June 21, 2008, sunset.

"Cinema On Air" featured an evening of projected silent video works, selected from the EAI Collection, accompanied by two simultaneous sound performances heard through radio headphones. Audience members could tune in to either of the two live soundtracks, watch the works in silence, or sample all three experiences.

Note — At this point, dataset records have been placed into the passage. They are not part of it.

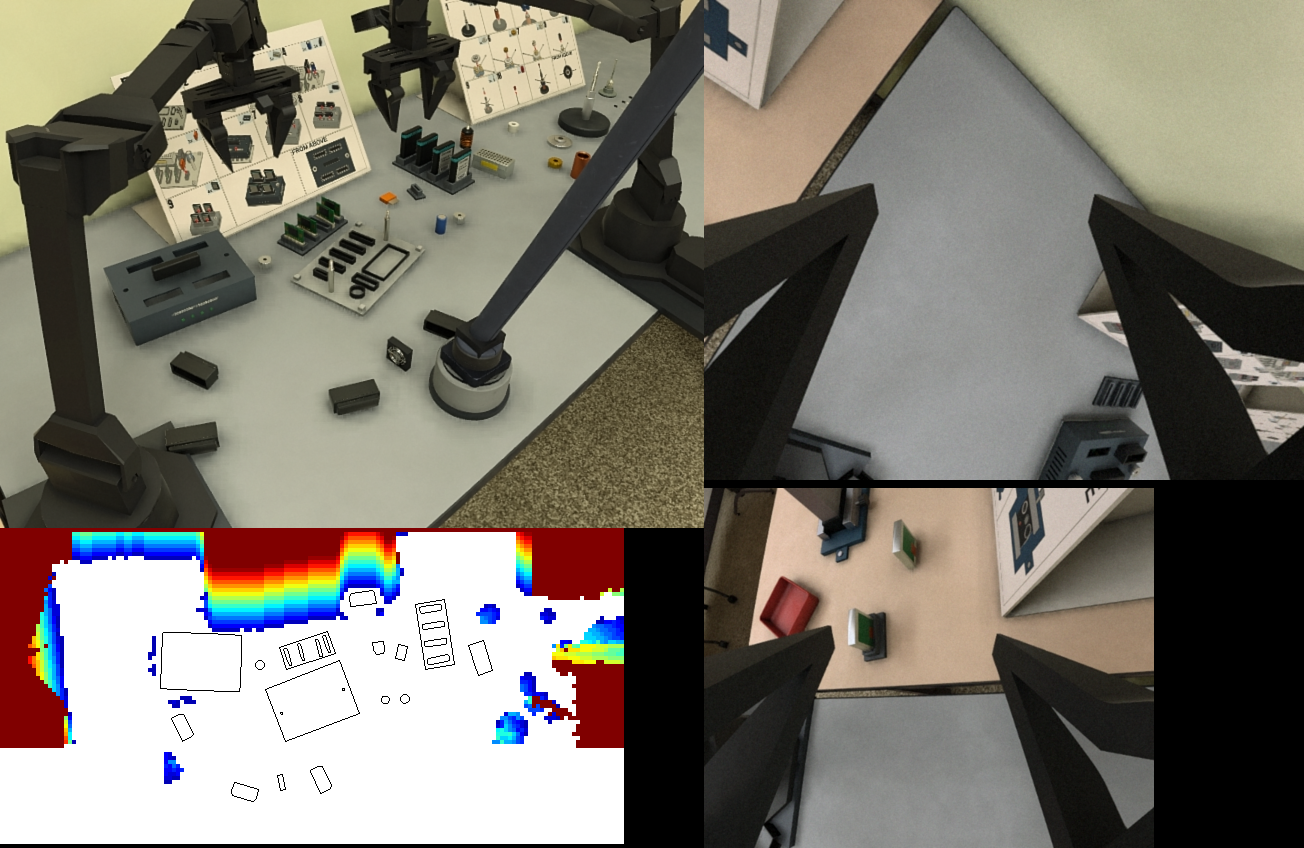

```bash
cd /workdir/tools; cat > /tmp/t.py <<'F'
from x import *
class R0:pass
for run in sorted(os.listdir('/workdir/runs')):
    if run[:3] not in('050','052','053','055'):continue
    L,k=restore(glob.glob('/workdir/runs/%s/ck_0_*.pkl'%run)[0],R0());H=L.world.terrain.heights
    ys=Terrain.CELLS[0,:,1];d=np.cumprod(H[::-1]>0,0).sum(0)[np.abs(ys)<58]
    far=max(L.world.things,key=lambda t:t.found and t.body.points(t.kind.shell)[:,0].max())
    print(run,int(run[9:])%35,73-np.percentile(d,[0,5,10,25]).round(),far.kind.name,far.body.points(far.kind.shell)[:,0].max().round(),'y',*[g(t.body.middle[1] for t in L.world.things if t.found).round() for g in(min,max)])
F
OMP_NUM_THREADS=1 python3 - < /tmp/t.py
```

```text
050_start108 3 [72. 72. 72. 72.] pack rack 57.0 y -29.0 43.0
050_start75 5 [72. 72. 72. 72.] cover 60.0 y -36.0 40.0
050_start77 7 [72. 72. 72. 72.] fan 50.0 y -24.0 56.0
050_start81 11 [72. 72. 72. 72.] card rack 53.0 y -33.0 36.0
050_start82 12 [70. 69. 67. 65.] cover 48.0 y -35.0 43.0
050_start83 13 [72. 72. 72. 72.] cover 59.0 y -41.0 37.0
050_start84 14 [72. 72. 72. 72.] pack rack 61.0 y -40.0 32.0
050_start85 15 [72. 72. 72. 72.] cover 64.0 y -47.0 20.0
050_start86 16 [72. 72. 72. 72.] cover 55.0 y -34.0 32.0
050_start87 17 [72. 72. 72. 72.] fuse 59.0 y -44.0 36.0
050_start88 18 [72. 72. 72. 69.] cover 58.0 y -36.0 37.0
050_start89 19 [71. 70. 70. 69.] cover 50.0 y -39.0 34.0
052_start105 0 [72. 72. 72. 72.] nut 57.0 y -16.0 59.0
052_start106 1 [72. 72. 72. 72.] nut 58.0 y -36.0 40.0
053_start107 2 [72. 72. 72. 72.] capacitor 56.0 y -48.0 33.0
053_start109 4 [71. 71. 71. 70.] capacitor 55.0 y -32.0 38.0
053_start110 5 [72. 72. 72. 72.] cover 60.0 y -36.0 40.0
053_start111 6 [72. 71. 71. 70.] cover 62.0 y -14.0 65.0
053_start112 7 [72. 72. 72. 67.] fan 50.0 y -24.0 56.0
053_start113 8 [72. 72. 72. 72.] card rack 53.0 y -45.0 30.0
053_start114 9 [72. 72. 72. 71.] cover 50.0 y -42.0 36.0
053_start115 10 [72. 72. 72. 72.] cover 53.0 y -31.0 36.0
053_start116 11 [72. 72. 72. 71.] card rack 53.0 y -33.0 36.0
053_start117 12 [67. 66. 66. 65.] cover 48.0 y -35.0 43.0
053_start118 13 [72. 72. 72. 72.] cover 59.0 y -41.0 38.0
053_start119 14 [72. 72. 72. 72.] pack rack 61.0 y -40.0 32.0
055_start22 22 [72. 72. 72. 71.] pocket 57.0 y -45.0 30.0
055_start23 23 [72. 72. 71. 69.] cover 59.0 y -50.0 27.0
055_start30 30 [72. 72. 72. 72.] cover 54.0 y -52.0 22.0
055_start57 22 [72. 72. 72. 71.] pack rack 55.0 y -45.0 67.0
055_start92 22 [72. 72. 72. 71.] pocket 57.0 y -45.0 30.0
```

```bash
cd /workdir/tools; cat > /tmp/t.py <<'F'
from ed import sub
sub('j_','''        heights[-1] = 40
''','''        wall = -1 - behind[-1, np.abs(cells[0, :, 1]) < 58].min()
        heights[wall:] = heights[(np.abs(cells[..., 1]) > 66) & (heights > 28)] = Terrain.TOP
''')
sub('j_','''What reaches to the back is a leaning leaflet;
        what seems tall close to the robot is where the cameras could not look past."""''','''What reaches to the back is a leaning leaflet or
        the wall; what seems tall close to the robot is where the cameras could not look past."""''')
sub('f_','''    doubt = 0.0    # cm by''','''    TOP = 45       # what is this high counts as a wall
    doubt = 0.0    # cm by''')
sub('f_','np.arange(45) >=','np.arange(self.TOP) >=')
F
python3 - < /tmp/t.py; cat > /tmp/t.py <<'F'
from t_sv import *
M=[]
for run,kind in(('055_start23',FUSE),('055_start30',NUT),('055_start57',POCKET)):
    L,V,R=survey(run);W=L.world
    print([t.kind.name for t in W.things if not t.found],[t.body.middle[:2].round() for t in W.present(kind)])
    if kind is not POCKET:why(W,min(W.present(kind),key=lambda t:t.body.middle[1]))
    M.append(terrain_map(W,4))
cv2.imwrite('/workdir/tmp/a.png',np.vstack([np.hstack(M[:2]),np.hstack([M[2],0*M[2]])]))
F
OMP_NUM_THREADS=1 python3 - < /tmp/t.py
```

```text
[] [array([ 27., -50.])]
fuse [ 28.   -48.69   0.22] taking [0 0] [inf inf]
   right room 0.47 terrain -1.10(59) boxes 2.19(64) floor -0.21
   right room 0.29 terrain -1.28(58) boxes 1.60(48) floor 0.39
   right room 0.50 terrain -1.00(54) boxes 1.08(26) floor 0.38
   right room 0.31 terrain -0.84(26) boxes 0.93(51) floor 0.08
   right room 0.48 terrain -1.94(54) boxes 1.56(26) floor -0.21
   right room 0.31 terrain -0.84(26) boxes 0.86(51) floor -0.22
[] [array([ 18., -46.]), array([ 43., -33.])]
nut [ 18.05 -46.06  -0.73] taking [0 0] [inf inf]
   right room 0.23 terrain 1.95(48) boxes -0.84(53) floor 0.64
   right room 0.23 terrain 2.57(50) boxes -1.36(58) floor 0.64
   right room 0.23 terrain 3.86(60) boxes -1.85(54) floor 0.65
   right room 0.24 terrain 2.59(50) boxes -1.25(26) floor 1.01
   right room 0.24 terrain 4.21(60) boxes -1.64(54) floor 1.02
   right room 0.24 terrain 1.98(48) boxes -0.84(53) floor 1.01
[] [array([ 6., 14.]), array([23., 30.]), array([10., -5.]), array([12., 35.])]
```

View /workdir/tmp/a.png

This event was co-presented by Electronic Arts Intermix, free103point9, and Socrates Sculpture Park. "Cinema On Air" was the concluding event of Socrates' "Summer Solstice" programs.
 
TUNE(IN))) SANTA FE
Santa Fe Art Institute (SFAI) 1600 Saint Michael's Drive, Santa Fe, NM

July 17, 2004, 1 - 5 pm

The third in free103point9's Tune(In))) series, Tune(In))) Santa Fe featured sound and video artists transmitting works directly into four separate FM frequencies. This sound installation/event was designed for a virtually silent environment in which listeners heard live performances through individual radio headsets. Video Tune(In))), presented in collaboration with EAI, featured a selection of single-channel video works that addressed transmission themes. The program included works by Klaus vom Bruch, Gary Hill, Kristin Lucas, Nam June Paik, Steina and Woody Vasulka, and Jud Yalkut.
 
TUNE(IN))) THE KITCHEN
The Kitchen 512 West 19th Street, New York, NY

April 22, 2004, 7 - 11 pm

Co-presented by The Kitchen and transmission arts organization free103point9, in collaboration with Electronic Arts Intermix (EAI), Tune(In))) The Kitchen featured a silent environment in which listeners heard live performances through radio headphones. The event included over forty artists and was a part of the city-wide festival, New Sound, New York. The video program, Video Tune(In))), selected from the EAI Collection, contained works by Klaus vom Bruch, Gary Hill, Kristin Lucas, Nam June Paik and Jud Yalkut, and Steina and Woody Vasulka.
 
THE MUSE: SPECIAL VIDEO SCREENING
EAI 535 West 22nd Street, Fifth fl., New York, N

February 3, 2004, 6:00 pm

Electronic Arts Intermix (EAI) presented a selection of early works from the EAI collection that feature some of contemporary art's most legendary artist/muse collaborations Charlotte Moorman and Nam June Paik, William Wegman and Man Ray, and Andy Warhol and the Superstars. The screening was preceded by a special evening viewing of the group exhibition The Muse at Leslie Tonkonow Artworks + Projects, which also explored the role of the muse in contemporary art.
 
TUNE(IN)))
NY Center for Media Arts 45-12 Davis Street, Long Island City, NY

March 1, 2003 8 pm-2 am

Video Tune(In))) was presented by EAI on the occasion of free103point9's Tune(In))) which featured audio from over 60 artists routed into six transmitters. Attendees accessed the performances with radio headphones included with admission. Video Tune(In))) included works by Klaus vom Bruch, Gary Hill, Kristin Lucas, Nam June Paik and Jud Yalkut, and Steina and Woody Vasulka.
 
FIRST DECADE: VIDEO FROM THE EAI ARCHIVES
Museum of Modern Art New York City

February 26 - April 30, 2002

As the keystone of EAI's 30th anniversary events, Museum of Modern Art presented First Decade: Video from the EAI Archives, a major retrospective that looked at the early days of video through EAI's historical collection. Featuring 60 works, the twelve-part program explored themes and issues ranging from performance and the body; narrative; cultural essays; activism, and poetics.
 
RECENT AND HISTORICAL VIDEOTAPES FROM EAI
Dia Center for the Arts Video Salon and Cafe

Summer 2000

The Summer 2000 edition of this ongoing program of EAI works for the Dia rooftop Video Salon and Cafe featured works by artists including Klaus vom Bruch, Martha Rosler, Michael Smith, and Jud Yalkut.